TRANSFORMATION DE LA FORME JURIDIQUE DE LA SOCIETE JUSTE AVANT LA VENTE DE SES TITRES

Emmanuel RAVUT

Avocat à la Cour de Paris
Cabinet Bayet & Associés

Lors de la plupart des opérations de cession de titres de sociétés qui ont une forme juridique de S.A.R.L., l’acquéreur demande au cédant de transformer préalablement la société dont les titres sont vendus en S.A.S.

En effet, pour prendre un exemple simple, si vous achetez les titres composant 100 % du capital d’une S.A.R.L. moyennant un prix global de 900.000 €, le montant des droits d’enregistrement que vous aurez à régler au Trésor public s’élèvera à 26.310 € (900.000 € – un abattement forfaitaire de 23.000 € x 3 %), tandis que si vous achetez la même société après sa transformation en S.A.S., vous n’aurez plus que 900 € (900.000 € x 0,1 %) à verser au Trésor public.

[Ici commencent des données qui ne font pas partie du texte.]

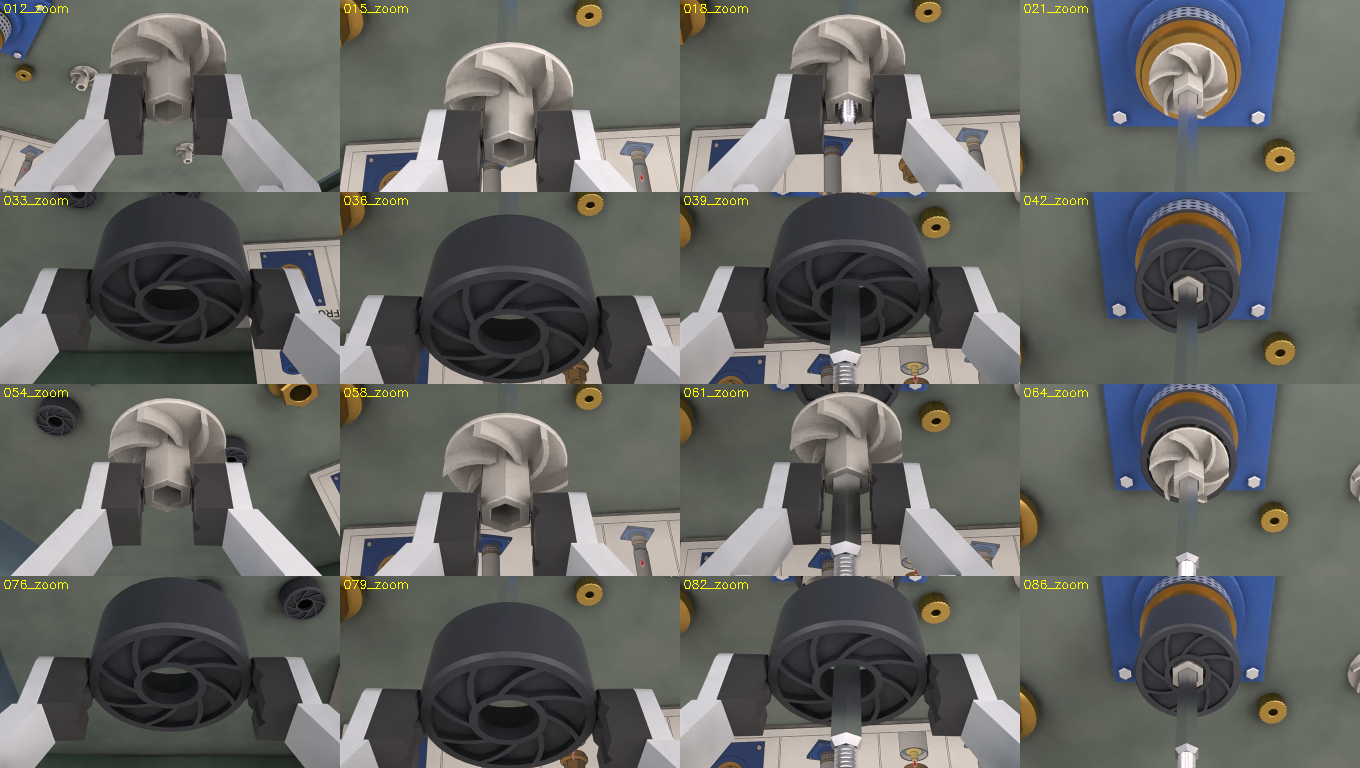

Même si la transformation en S.A.S. a un coût (environ 4.000 € HT pour les honoraires de votre avocat + ceux du Commissaire à la transformation + les frais de greffe et d’annonces légales) cette transformation vous aura permis tout de même d’économiser plus de 22.000 €, en sachant que vous auriez probablement malgré tout décidé de transformer la société achetée en S.A.S. pour des questions de simplicité de fonctionnement plus adaptées après son acquisition.

Se pose toujours la question du « timing » des opérations pour s’assurer que la transformation soit opposable à l’administration fiscale lors du paiement des droits d’enregistrement par l’acheteur des titres.

Or, la Cour de cassation vient de répondre très récemment (Cass. com. 18-12-2024 n° 23-21.435 F-B, Sté Cegid c/ DRFiP de Provence-Alpes-Côte d’Azur) en rappelant que les droits d’enregistrement d’une cession de titres de société sont déterminés selon la nature juridique des titres à la date du transfert de propriété, peu important qu’une transformation antérieure à la vente des titres de la société n’ait pas été publiée au RCS à la date de la vente des titres.

En l’espèce, le lendemain de la transformation d’une S.A.R.L. en S.A.S., tous les titres d’une société avaient été cédés et l’acquéreur avait enregistré la cession au service des impôts en réglant les droits d’enregistrements selon le tarif applicable aux cessions d’actions de S.A.S., puis l’administration fiscale avait ensuite procédé à un rappel de droits d’enregistrement supplémentaires par application du tarif prévu pour les cessions de parts sociales.

La cour d’appel de LYON avait confirmé, mais dans son arrêt du 18 décembre 2024, la Cour de cassation censure cette décision en rappelant que les droits d’enregistrement applicables à une cession de droits sociaux sont liquidés selon la nature de ces droits déterminée à la date du fait générateur des droits d’enregistrement, laquelle correspond à la date du transfert de propriété ; il importe peu que, à la date de la soumission de l’acte de cession des titres à la formalité d’enregistrement, la transformation dont la société a fait l’objet antérieurement n’ait pas été publiée au RCS.

Il n’est enfin pas inutile de rappeler que la transformation d’une S.A.R.L. en S.A.S. juste avant la vente de ses titres ne constitue pas un abus de droit au sens de l’article L 64 du Livre des procédures fiscales, sous réserve bien évidemment que la société concernée n’ait pas repris sa forme initiale après la cession (Cass. com. 10-12-1996 no 94-20.070 P : RJDA 2/97 no 214 ; BOI-ENR-DMTOM-40-10-10).